Insights into photodynamic therapy dosimetry: Simultaneous singlet oxygen luminescence and photosensitizer photobleaching measurements

摘要

Photodynamic therapy (PDT) is generally based on the generation of highly reactive singlet oxygen ( 1O 2) through interactions of photosensitizer, light, and oxygen ( 3O 2). These three components are highly interdependent and dynamic, resulting in variable temporal and spatial 1O 2 dose deposition. Robust dosimetry that accounts for this complexity could improve treatment outcomes. Although the 1270 nm luminescence emission from 1O 2 provides a direct and predictive PDT dose metric, it may not be clinically practical. We used 1O 2 luminescence (or singlet oxygen luminescence (SOL)) as a gold-standard metric to evaluate potentially more clinically feasible dosimetry based on photosensitizer bleaching. We performed in vitro dose-response studies with simultaneous SOL and photosensitizer fluorescence measurements under various conditions, including variable 3O 2, using the photosensitizer meta-tetra(hydroxyphenyl)chlorin (mTHPC).

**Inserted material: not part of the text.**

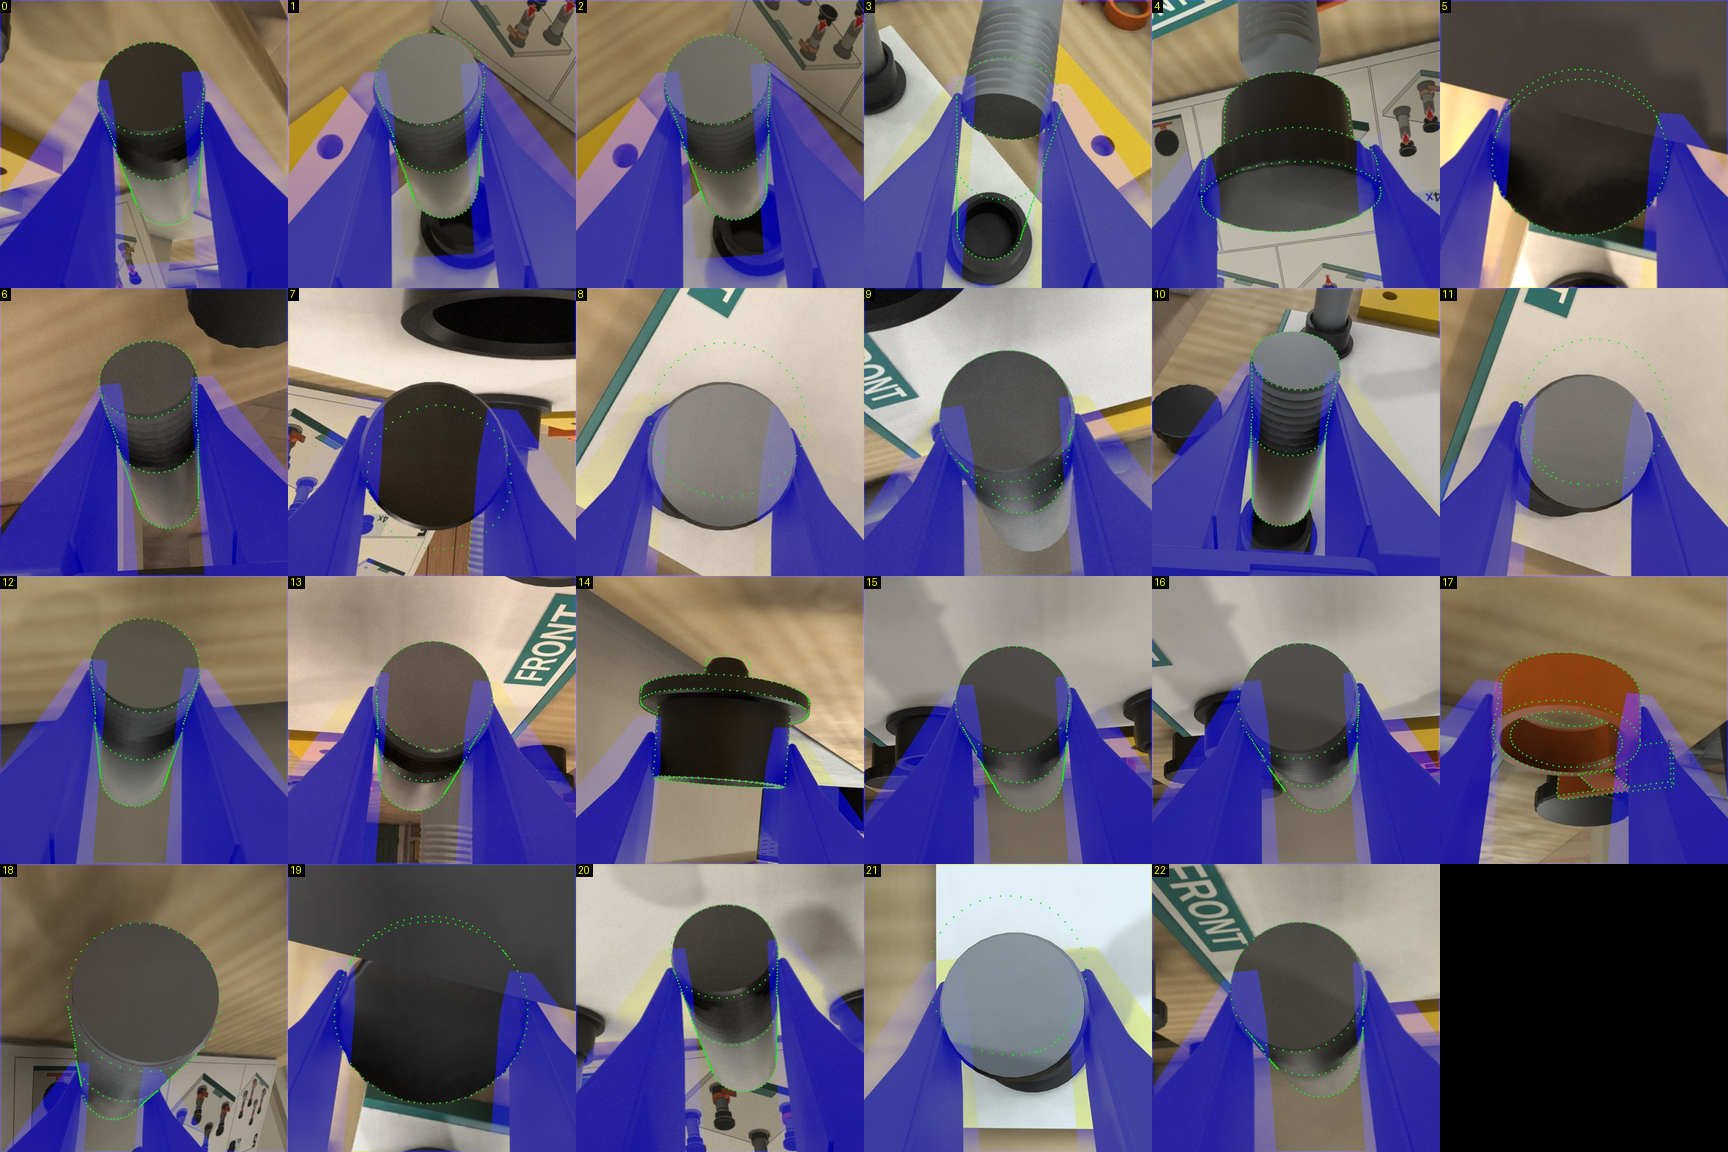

The results show that SOL was always predictive of cytotoxicity and immune to PDT's complex dynamics, whereas photobleaching-based dosimetry failed under hypoxic conditions. However, we identified a previously unreported 613 nm emission from mTHPC that indicates critically low 3O 2 levels and can be used to salvage photobleaching-based dosimetry. These studies improve our understanding of PDT processes, demonstrate that SOL is a valuable gold-standard dose metric, and show that when used judiciously, photobleaching can serve as a surrogate for 1O 2 dose.